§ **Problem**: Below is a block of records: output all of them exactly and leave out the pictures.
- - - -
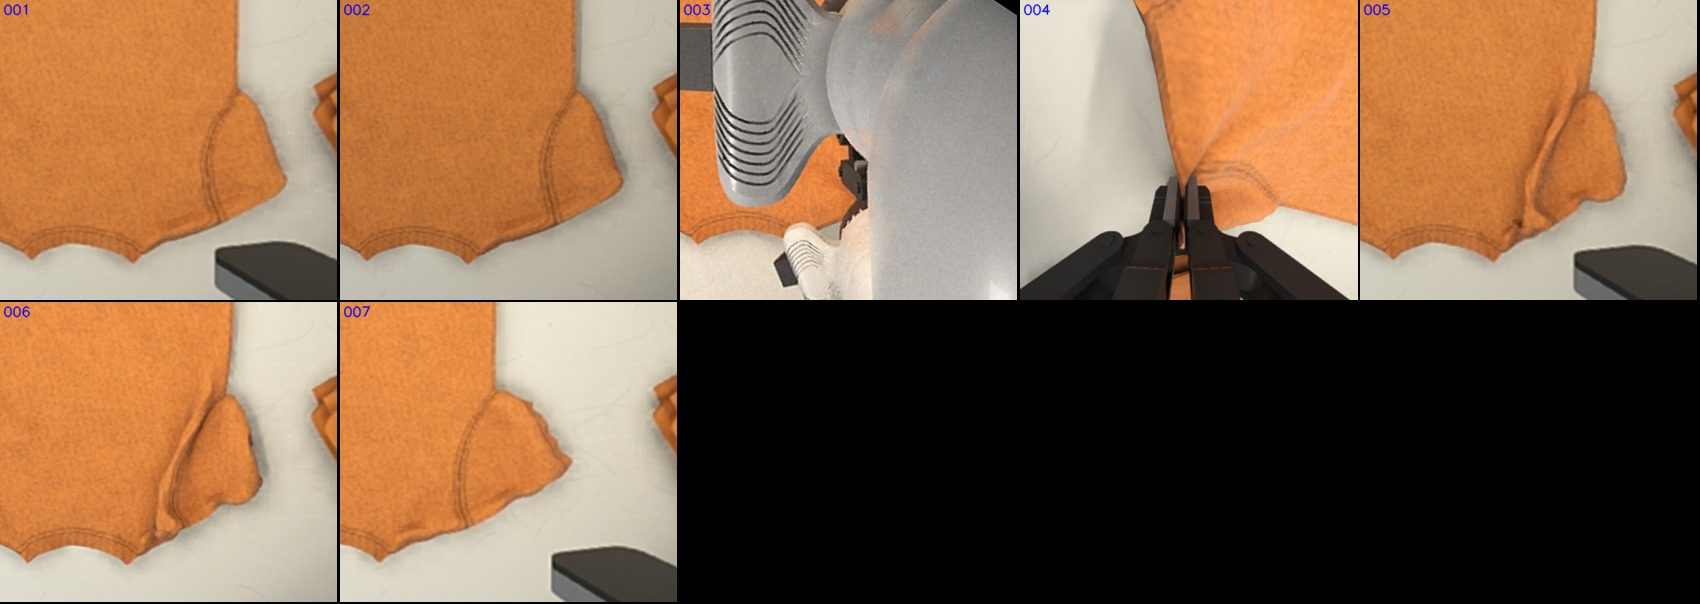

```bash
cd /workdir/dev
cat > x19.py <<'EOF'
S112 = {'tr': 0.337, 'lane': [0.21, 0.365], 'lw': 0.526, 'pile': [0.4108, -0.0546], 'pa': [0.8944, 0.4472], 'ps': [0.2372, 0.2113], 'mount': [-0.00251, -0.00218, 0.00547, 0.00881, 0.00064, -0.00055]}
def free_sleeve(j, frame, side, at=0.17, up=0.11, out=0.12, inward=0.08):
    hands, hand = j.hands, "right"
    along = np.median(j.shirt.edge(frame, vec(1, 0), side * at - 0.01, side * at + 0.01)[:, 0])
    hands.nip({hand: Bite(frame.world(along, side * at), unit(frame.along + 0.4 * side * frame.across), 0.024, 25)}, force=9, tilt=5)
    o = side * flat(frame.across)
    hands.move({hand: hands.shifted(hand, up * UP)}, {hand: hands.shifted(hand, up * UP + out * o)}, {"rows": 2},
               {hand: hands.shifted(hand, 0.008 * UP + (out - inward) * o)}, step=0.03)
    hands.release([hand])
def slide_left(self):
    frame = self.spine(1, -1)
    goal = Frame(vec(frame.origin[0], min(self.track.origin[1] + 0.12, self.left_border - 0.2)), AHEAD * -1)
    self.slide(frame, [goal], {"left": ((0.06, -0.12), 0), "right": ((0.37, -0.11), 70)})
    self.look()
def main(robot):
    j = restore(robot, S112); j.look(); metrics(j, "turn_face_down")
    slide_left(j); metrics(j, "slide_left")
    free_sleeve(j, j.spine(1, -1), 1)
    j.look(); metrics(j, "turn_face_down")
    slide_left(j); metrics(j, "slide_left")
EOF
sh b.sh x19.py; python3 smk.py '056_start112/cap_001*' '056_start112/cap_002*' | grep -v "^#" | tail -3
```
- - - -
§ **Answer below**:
```bash
cd /workdir/dev
cat > x19.py <<'EOF'
S112 = {'tr': 0.337, 'lane': [0.21, 0.365], 'lw': 0.526, 'pile': [0.4108, -0.0546], 'pa': [0.8944, 0.4472], 'ps': [0.2372, 0.2113], 'mount': [-0.00251, -0.00218, 0.00547, 0.00881, 0.00064, -0.00055]}
def free_sleeve(j, frame, side, at=0.17, up=0.11, out=0.12, inward=0.08):
    hands, hand = j.hands, "right"
    along = np.median(j.shirt.edge(frame, vec(1, 0), side * at - 0.01, side * at + 0.01)[:, 0])
    hands.nip({hand: Bite(frame.world(along, side * at), unit(frame.along + 0.4 * side * frame.across), 0.024, 25)}, force=9, tilt=5)
    o = side * flat(frame.across)
    hands.move({hand: hands.shifted(hand, up * UP)}, {hand: hands.shifted(hand, up * UP + out * o)}, {"rows": 2},
               {hand: hands.shifted(hand, 0.008 * UP + (out - inward) * o)}, step=0.03)
    hands.release([hand])
def slide_left(self):
    frame = self.spine(1, -1)
    goal = Frame(vec(frame.origin[0], min(self.track.origin[1] + 0.12, self.left_border - 0.2)), AHEAD * -1)
    self.slide(frame, [goal], {"left": ((0.06, -0.12), 0), "right": ((0.37, -0.11), 70)})
    self.look()
def main(robot):
    j = restore(robot, S112); j.look(); metrics(j, "turn_face_down")
    slide_left(j); metrics(j, "slide_left")
    free_sleeve(j, j.spine(1, -1), 1)
    j.look(); metrics(j, "turn_face_down")
    slide_left(j); metrics(j, "slide_left")
EOF
sh b.sh x19.py; python3 smk.py '056_start112/cap_001*' '056_start112/cap_002*' | grep -v "^#" | tail -3
```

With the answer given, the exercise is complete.